Parler de l'Inquisiteur en question et du Saint-Office ne s'avère certes pas très agréable, cependant il convient à présent de le faire.

J'étais alors un marquis très célèbre et, par malheur, je dus me mettre en contact avec cet exécrable Inquisiteur aussi pervers que cet autre qui s'appelait Jean d'Arbouse.

A cette époque-là, je rencontrais à nouveau le traître Brutus réincorporé dans un nouvel organisme humain.

Quel Comte incisif, mordant et ironique !. Il se moquait beaucoup de ma personne. Que d'insultes !. Que de sarcasmes !.

En aucune façon je ne voulais m'engager dans de nouvelles disputes, je n'avais pas envie de me fâcher. La grossièreté, la vulgarité, l'inculture de ce noble, m'étaient épouvantablement désagréables, mais je ne voulais pas l'offenser, il me semblait préférable d'éviter de nouveaux duels et c'est pour cela que j'eus recours à l'Inquisiteur.

Un jour, de très bon matin, je me dirigeais vers le palais d l'Inquisition, je devais chercher une solution intelligente à mon problème.

Oh !, Monsieur le Marquis !, Quel miracle de vous voir par ici !, En quoi puis-je vous servir ?.

C'est ainsi que répondit à mon salut le moine qui était toujours à la porte du Palais où opérait le « Saint-Office ».

Je vous remercie, mon Révérend, dis-je, je viens vous demander une audience avec le Sieur Inquisiteur.

Il y a aujourd'hui beaucoup de visites, Monsieur le Marquis, mais comme il s'agit de vous, je vais immédiatement faire les démarches pour votre audience.

A ces mots, le moine disparut pour réapparaître devant moi quelques instants plus tard.

Entrez, Monsieur le Marquis, j'ai obtenu pour vous l'audience.
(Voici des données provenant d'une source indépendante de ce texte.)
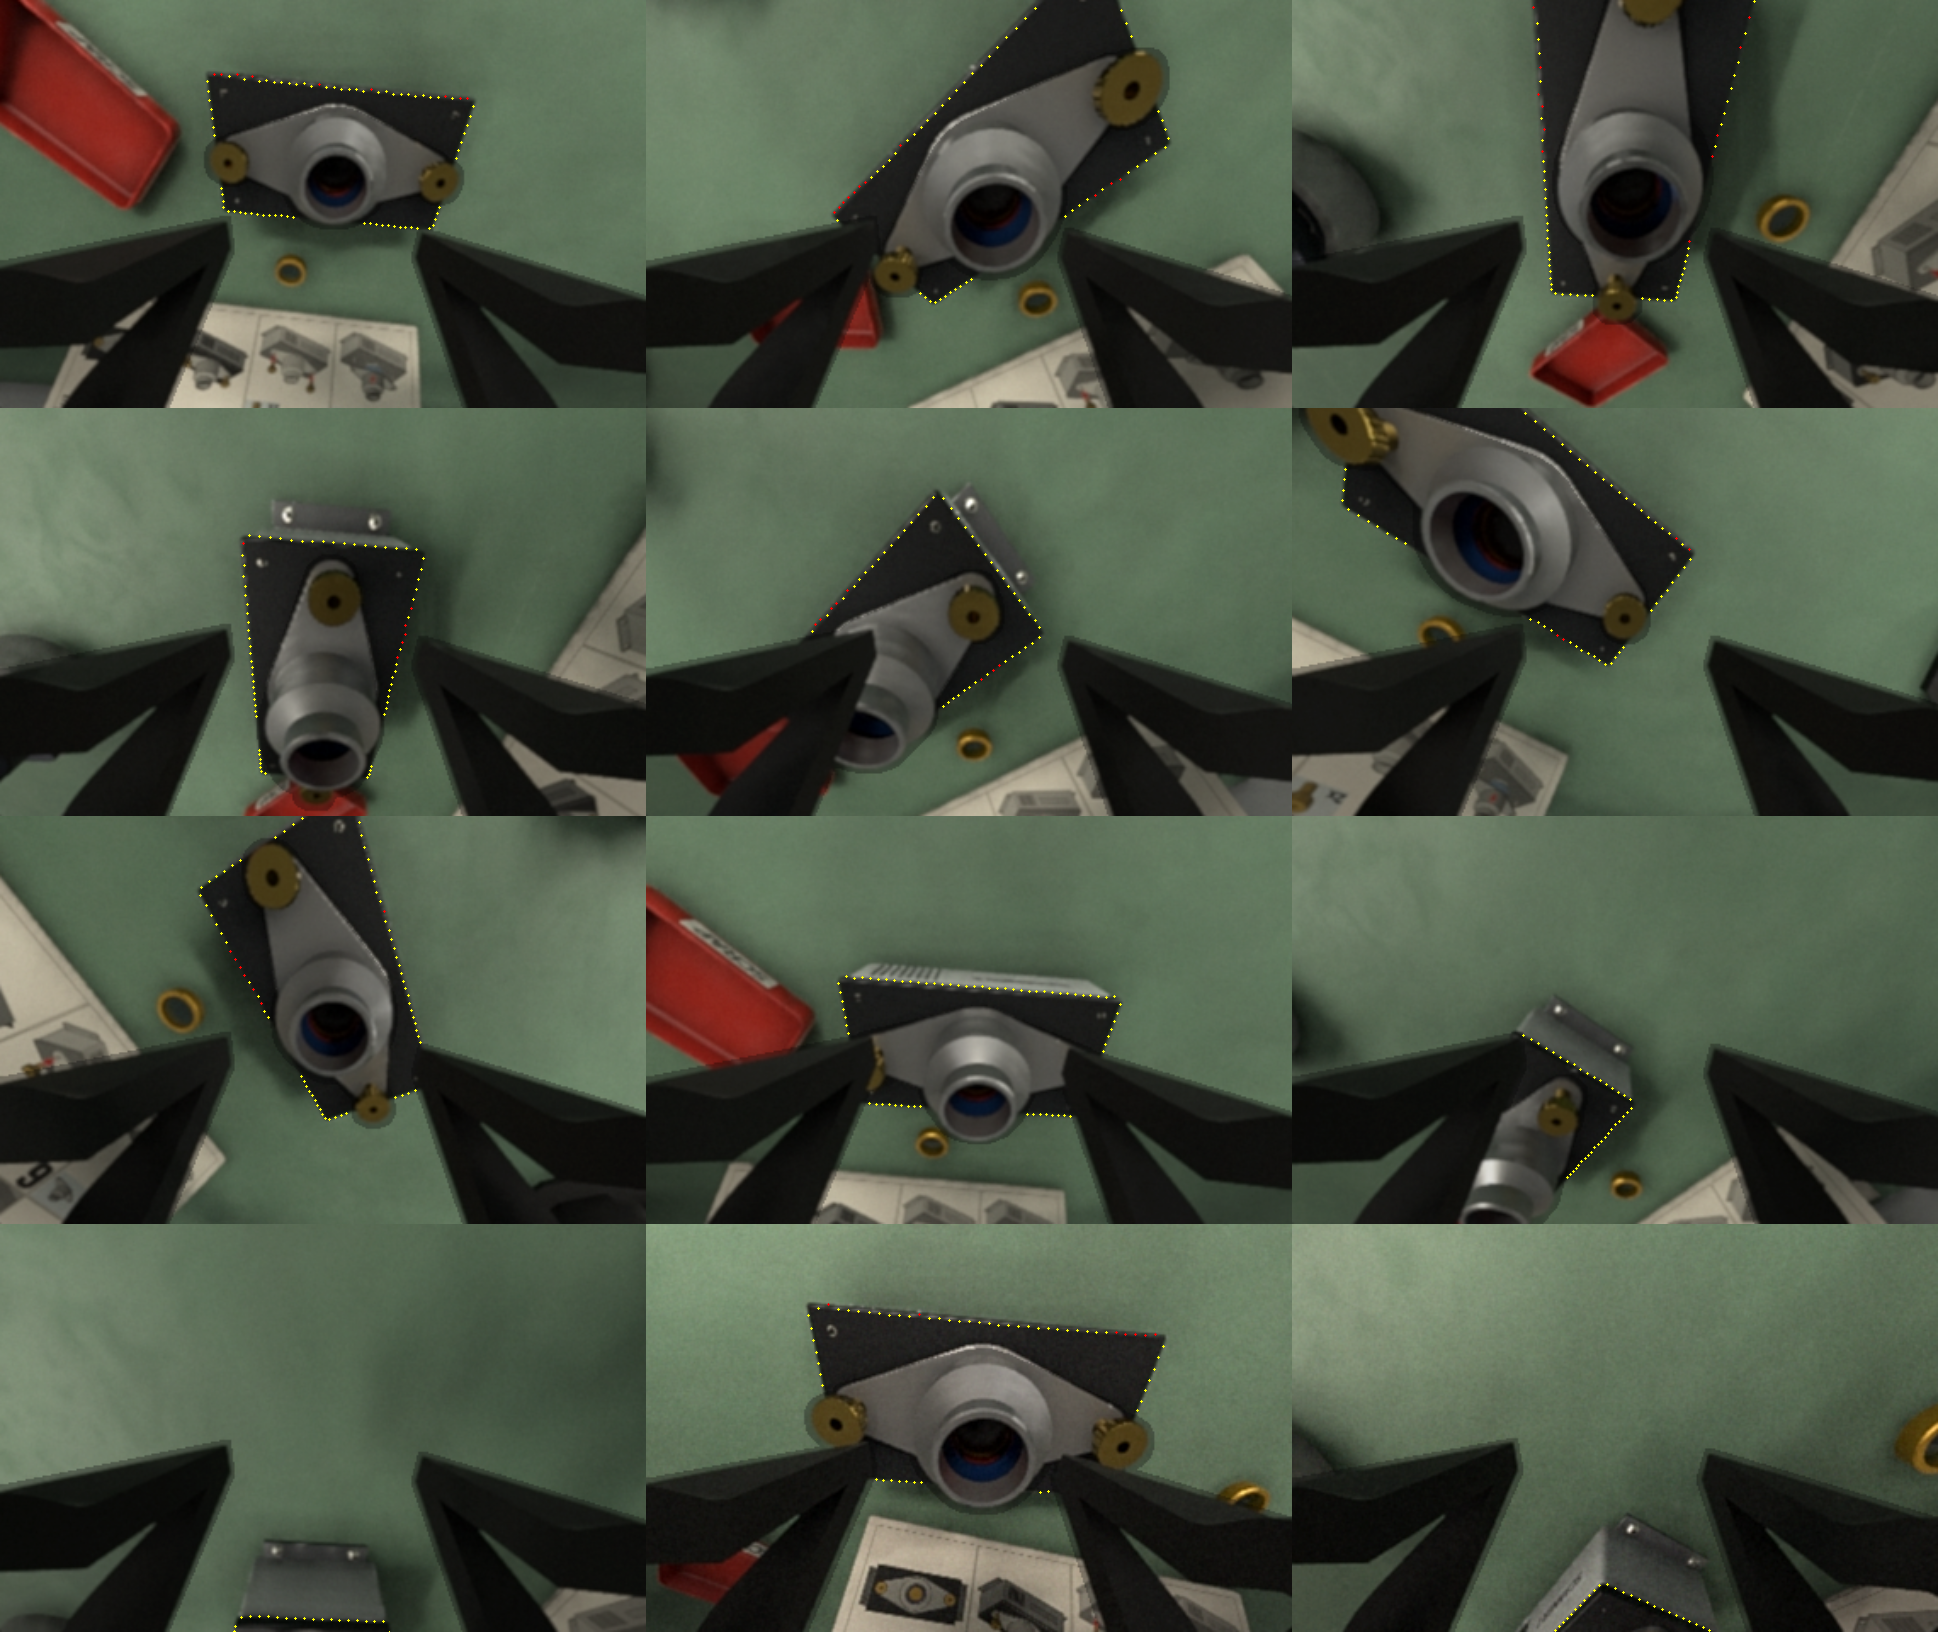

Merci beaucoup, mon Révérend.

Je traversais une cour et pénétrais dans une salle qui était dans une complète obscurité ; je passais à une autre salle qui se trouvait également dans les ténèbres ; je pénétrais enfin dans une troisième pièce, et, sur la table, brillait une lampe. C'est là que je rencontrais le terrible inquisiteur Torquemada.

Le cénobite avait assurément l'air d'un saint. Quel regard !, Quelles attitudes béatifiques !, Quelles pieuses poses !, Sur sa poitrine resplendissait un crucifix.

Quelle tartuferie, mon Dieu !, Quelle horripilante hypocrisie. Il est ostensible que le Moi Pharisien était très fort chez ce moine à l'air angélique.

Après plusieurs saluts et révérences, suivant les coutumes de cette époque, je m'assis à la table, près du Moine.

En quoi puis-je vous servir, Monsieur le Marquis ?. Parlez.

Merci beaucoup votre Seigneurie. Il se passe que le Comte, un tel, m'a rendu la vie impossible, m'insultant par envie, me raillant, me calomniant, etc.

Oh !, ne vous en faites pas pour cela, Monsieur le Marquis, nous avons déjà contre ce comte beaucoup de plaintes. Je vais immédiatement donner des ordres pour qu'on l'arrête. Nous l'enfermerons dans la tour du martyre ; nous lui arracherons les ongles des mains et des pieds et nous lui verserons sur les doigts du plomb fondu pour le torturer ; ensuite, nous brûlerons la plante de ses pieds avec des charbons incandescents et, enfin, nous le brûlerons vif sur le bûcher !.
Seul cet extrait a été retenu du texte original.